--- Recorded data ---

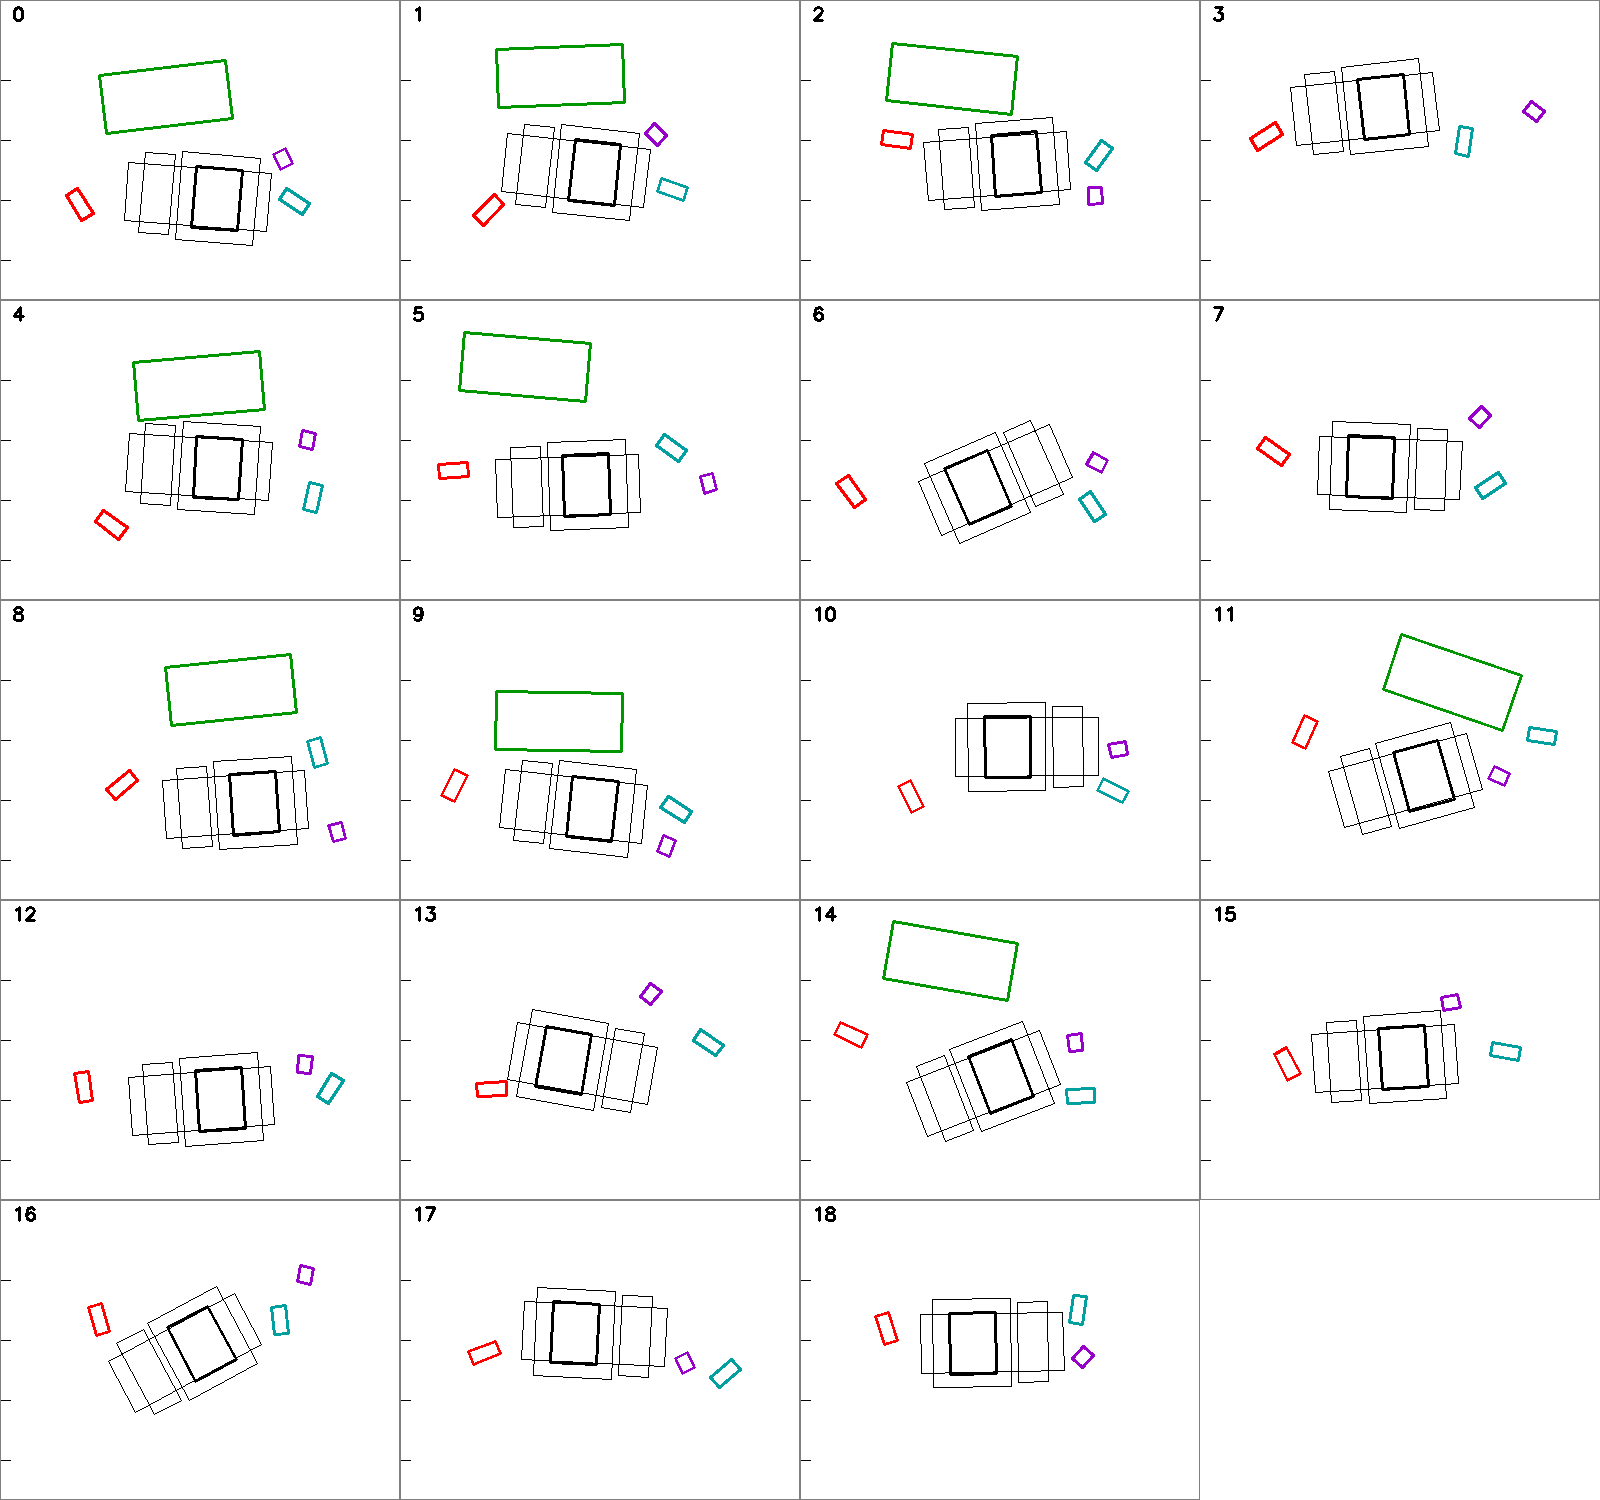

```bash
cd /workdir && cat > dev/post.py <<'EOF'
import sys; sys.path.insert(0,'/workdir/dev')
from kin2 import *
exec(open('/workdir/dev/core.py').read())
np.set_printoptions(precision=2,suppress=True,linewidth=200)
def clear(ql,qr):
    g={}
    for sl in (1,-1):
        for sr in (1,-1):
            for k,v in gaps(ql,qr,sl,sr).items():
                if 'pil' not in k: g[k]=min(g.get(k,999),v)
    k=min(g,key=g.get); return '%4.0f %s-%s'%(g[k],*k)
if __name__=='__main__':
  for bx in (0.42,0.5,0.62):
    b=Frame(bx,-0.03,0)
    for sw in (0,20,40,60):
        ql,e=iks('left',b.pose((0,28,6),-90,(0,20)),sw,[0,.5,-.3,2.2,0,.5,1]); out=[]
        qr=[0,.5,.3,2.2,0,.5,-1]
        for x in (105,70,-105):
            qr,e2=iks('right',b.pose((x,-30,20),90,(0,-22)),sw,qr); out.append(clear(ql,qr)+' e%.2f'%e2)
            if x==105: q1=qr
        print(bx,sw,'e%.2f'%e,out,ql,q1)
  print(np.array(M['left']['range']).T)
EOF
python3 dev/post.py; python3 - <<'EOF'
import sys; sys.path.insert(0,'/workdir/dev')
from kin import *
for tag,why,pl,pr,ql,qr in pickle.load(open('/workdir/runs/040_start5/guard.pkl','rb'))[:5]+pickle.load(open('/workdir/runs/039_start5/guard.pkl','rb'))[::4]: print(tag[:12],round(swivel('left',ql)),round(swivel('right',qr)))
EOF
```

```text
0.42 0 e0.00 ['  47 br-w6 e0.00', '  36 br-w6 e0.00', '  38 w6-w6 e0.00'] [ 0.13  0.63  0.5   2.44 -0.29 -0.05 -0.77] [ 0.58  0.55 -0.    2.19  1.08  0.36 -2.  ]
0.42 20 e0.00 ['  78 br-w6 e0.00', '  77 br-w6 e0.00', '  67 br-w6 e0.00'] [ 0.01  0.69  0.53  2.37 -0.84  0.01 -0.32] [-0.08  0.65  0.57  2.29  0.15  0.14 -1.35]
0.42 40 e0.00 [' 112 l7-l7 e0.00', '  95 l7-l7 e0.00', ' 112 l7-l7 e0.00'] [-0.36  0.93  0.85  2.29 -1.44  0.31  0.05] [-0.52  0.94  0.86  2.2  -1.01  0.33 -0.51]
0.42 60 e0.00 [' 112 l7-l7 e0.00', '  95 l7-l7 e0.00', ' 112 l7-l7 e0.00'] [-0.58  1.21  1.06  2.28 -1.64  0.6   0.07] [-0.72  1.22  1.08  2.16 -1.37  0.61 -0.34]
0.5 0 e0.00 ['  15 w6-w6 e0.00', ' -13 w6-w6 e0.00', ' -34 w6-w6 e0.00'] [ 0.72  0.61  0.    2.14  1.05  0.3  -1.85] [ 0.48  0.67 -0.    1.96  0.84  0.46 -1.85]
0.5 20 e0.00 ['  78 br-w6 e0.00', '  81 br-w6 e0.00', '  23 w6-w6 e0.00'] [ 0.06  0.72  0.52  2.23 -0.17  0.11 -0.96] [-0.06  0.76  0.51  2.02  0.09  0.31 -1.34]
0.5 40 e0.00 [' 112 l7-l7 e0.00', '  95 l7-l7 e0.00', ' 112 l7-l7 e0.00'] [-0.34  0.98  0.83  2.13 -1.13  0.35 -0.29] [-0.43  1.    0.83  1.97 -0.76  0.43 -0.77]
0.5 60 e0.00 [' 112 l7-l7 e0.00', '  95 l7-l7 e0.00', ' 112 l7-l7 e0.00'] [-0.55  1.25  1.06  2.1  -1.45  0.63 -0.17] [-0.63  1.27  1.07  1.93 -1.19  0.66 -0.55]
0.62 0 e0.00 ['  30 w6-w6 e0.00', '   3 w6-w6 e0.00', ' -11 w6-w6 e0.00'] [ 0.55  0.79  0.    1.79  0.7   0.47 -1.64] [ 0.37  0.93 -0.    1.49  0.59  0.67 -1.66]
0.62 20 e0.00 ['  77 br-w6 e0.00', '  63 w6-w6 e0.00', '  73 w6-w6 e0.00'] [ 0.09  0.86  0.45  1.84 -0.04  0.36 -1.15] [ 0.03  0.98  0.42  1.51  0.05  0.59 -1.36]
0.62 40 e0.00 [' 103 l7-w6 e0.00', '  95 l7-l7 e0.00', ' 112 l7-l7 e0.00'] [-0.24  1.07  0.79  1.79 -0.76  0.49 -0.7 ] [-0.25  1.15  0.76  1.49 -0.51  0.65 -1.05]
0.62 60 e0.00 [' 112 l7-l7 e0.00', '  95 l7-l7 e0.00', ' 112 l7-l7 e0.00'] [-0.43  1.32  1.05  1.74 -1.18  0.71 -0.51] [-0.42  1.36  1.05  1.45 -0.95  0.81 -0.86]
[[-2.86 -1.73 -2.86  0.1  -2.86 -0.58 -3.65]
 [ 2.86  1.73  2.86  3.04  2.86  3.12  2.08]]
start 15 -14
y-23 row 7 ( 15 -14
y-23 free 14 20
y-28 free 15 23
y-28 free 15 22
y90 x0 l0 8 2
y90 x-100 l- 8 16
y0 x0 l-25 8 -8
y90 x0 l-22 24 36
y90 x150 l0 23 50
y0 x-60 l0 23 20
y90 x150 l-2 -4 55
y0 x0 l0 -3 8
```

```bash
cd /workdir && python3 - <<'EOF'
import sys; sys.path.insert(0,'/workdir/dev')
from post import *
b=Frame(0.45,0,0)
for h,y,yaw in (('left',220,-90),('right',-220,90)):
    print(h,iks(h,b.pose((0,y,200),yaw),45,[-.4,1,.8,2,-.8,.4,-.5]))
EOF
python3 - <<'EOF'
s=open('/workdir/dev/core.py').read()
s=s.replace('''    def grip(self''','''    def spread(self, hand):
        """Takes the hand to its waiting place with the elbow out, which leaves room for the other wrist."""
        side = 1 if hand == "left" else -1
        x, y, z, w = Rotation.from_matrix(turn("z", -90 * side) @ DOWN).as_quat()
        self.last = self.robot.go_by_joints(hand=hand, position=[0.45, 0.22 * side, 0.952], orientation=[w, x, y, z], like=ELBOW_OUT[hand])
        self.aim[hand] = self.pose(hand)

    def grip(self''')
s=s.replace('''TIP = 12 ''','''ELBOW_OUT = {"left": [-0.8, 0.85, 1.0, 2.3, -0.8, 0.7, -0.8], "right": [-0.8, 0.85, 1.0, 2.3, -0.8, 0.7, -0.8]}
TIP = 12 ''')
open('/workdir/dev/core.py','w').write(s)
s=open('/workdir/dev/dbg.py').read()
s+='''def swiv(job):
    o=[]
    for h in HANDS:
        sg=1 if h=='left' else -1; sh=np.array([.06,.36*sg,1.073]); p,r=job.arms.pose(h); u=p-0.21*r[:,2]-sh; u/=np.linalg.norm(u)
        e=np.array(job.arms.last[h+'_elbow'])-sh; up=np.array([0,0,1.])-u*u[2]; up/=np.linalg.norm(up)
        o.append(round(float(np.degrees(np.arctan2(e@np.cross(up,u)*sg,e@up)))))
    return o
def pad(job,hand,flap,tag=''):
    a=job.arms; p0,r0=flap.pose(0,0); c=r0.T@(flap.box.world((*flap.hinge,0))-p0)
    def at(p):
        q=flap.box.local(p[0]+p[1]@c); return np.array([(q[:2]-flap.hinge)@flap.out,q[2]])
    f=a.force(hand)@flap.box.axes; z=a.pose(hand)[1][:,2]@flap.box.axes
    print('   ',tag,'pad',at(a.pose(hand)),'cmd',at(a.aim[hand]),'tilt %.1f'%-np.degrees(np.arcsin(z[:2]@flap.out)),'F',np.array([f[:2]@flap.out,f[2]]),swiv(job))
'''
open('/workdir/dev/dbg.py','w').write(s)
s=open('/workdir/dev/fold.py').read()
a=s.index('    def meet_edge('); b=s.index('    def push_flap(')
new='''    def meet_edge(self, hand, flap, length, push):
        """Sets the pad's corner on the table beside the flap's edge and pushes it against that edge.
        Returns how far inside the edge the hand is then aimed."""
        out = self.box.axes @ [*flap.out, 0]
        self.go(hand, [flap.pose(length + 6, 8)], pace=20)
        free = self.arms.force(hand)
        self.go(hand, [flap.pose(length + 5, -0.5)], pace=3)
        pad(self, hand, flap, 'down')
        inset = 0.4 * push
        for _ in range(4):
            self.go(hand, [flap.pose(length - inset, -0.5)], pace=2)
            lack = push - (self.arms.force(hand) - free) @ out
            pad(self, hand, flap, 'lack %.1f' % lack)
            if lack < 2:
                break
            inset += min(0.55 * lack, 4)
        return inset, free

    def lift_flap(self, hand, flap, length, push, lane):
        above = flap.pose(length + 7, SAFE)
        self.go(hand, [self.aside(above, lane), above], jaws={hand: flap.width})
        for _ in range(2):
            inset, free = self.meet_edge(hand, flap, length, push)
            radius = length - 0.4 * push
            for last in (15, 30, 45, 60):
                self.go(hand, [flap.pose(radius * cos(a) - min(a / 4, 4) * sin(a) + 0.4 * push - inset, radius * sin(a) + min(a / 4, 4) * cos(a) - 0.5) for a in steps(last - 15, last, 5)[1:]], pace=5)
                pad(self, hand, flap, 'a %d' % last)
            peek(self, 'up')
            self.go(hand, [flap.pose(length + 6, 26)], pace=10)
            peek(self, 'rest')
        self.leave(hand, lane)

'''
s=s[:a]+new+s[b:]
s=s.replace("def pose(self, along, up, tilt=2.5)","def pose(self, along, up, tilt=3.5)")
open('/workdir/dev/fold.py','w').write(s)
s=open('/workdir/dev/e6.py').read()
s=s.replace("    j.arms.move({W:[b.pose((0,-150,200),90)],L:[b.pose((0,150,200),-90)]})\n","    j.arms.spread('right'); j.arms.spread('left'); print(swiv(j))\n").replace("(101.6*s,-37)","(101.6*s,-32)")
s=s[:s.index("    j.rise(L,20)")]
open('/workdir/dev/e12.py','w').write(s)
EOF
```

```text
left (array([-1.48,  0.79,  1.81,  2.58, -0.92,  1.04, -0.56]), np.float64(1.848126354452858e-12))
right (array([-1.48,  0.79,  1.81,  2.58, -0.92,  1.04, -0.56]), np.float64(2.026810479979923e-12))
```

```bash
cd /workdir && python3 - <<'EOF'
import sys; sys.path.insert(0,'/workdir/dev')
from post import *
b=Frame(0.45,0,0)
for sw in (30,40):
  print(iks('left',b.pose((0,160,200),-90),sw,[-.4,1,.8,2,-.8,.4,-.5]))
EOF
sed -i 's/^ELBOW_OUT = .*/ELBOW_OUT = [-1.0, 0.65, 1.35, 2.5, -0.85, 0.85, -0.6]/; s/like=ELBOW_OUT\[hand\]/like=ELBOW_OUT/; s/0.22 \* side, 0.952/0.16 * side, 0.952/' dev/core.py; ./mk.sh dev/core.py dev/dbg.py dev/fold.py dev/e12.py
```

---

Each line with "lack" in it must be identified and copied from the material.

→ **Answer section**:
            lack = push - (self.arms.force(hand) - free) @ out
            pad(self, hand, flap, 'lack %.1f' % lack)
            if lack < 2:
            inset += min(0.55 * lack, 4)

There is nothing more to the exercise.